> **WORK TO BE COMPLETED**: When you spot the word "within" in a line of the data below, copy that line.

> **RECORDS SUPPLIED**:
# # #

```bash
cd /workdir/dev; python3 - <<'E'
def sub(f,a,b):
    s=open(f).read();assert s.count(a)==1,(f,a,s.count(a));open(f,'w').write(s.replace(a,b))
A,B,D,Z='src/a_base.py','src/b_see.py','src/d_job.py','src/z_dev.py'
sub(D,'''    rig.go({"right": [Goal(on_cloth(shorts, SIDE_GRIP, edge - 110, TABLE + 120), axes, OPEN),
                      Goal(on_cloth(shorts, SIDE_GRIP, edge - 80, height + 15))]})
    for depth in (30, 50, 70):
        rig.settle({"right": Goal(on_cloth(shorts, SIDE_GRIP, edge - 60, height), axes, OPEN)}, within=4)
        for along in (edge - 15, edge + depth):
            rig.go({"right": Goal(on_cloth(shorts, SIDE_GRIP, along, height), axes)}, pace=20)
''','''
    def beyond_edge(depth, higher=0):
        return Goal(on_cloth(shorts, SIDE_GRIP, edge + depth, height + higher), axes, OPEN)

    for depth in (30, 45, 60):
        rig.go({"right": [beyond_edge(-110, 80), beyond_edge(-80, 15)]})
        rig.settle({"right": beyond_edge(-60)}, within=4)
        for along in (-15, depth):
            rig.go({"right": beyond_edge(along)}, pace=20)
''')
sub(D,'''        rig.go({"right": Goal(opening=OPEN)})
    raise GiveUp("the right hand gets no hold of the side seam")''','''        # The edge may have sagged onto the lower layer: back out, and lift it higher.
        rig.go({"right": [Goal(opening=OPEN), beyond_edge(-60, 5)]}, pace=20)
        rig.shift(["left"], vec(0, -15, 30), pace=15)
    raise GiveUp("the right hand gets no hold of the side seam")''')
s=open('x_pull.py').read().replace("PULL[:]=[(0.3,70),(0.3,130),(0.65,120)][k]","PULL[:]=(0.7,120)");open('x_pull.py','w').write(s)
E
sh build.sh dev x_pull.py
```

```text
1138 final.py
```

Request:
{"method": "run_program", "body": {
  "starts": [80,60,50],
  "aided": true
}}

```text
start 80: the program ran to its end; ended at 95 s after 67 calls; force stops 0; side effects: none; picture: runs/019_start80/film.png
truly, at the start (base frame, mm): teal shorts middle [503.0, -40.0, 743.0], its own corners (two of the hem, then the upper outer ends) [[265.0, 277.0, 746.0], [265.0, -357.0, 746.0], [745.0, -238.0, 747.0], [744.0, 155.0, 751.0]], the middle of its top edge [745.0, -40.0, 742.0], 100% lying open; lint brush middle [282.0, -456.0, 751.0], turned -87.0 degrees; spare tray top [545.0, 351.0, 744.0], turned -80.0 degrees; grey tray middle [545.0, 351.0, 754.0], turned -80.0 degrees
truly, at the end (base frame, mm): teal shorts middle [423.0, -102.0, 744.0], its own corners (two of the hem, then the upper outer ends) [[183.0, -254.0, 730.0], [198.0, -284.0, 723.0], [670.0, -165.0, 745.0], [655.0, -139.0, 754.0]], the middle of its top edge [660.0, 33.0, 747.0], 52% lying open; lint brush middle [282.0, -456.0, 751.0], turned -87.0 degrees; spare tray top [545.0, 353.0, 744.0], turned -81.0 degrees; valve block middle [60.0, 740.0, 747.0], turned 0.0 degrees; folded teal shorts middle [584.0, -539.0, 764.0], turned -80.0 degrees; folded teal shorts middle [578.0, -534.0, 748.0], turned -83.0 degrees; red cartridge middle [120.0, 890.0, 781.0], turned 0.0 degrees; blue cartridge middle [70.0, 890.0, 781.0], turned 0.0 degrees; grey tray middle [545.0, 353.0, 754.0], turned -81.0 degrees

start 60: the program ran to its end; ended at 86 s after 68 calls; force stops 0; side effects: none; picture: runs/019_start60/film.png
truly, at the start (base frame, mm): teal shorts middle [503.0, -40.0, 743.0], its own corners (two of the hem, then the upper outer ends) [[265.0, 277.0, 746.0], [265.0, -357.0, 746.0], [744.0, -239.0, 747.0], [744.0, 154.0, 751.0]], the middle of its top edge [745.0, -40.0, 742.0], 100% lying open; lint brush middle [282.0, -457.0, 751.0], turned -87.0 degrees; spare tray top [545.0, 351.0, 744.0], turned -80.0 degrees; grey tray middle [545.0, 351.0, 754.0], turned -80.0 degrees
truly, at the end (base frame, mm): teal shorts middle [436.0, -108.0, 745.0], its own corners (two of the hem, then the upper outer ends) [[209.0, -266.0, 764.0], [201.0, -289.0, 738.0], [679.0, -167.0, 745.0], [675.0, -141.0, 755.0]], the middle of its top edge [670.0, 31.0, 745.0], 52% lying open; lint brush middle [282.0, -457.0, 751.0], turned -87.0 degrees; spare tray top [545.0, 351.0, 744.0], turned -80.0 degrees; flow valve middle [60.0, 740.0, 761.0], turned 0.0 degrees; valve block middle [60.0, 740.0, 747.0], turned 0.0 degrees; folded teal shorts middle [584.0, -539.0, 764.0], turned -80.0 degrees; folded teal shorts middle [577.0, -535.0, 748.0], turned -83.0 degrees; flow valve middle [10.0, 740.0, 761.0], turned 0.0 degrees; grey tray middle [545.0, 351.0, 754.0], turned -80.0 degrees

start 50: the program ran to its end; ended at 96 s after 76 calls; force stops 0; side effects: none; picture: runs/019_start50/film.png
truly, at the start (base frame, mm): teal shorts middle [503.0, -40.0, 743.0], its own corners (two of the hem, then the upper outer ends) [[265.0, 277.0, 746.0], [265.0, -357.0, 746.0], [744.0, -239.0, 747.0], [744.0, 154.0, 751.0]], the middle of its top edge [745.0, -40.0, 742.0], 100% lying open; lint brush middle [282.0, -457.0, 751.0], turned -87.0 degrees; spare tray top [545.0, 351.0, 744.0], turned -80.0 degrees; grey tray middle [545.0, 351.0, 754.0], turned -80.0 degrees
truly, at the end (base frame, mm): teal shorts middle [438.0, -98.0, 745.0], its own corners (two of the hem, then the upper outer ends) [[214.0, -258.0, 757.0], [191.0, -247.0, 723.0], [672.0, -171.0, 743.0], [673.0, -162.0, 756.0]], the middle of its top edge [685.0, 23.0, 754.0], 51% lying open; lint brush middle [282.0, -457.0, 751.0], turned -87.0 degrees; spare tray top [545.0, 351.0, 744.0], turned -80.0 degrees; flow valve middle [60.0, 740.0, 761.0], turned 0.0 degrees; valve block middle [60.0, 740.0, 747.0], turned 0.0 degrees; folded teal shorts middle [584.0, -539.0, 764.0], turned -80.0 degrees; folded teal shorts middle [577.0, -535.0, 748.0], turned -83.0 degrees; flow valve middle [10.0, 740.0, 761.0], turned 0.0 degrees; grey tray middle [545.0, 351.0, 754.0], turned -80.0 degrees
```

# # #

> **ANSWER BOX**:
        rig.settle({"right": Goal(on_cloth(shorts, SIDE_GRIP, edge - 60, height), axes, OPEN)}, within=4)
        rig.settle({"right": beyond_edge(-60)}, within=4)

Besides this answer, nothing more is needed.